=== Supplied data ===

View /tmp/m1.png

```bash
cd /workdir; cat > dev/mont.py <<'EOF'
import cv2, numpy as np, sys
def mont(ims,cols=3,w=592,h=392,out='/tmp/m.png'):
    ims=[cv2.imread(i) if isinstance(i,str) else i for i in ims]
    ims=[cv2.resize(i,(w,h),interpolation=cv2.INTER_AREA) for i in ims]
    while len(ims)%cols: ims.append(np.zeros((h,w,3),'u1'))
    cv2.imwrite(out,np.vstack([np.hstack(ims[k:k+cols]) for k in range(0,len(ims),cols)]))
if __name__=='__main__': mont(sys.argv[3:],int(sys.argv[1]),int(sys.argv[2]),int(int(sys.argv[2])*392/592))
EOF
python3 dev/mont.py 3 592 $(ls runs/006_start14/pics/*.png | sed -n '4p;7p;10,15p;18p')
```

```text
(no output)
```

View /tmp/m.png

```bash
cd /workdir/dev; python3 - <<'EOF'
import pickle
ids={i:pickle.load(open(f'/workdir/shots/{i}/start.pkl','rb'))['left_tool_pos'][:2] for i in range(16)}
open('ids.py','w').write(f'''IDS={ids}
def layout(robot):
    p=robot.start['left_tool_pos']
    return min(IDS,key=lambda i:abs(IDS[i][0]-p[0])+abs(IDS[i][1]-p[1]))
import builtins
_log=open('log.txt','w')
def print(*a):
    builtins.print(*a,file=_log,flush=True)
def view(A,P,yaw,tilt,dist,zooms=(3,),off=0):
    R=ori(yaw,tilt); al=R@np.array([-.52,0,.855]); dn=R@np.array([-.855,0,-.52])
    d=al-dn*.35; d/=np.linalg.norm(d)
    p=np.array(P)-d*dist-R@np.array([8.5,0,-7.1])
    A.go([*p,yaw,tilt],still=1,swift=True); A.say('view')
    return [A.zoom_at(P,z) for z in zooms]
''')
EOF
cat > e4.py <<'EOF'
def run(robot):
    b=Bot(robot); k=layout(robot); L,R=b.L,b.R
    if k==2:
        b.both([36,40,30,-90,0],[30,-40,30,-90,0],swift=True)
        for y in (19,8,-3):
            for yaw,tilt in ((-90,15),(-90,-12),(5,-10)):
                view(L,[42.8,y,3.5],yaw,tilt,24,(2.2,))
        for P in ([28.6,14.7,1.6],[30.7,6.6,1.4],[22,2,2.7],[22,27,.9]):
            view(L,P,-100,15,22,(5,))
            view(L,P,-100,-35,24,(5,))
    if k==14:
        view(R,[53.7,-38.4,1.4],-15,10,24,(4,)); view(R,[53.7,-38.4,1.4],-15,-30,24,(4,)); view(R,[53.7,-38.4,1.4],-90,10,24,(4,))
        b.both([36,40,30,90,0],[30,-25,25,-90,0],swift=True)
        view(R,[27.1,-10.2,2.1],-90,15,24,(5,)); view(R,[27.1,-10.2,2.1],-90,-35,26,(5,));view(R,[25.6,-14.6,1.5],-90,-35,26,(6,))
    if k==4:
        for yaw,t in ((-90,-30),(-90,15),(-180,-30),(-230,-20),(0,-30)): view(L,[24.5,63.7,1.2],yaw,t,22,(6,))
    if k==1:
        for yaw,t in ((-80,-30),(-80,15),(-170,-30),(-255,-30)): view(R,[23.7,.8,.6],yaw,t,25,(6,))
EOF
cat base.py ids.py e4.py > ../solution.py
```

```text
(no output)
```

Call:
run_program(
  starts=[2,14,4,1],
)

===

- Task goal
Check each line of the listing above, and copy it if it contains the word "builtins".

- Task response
import builtins
    builtins.print(*a,file=_log,flush=True)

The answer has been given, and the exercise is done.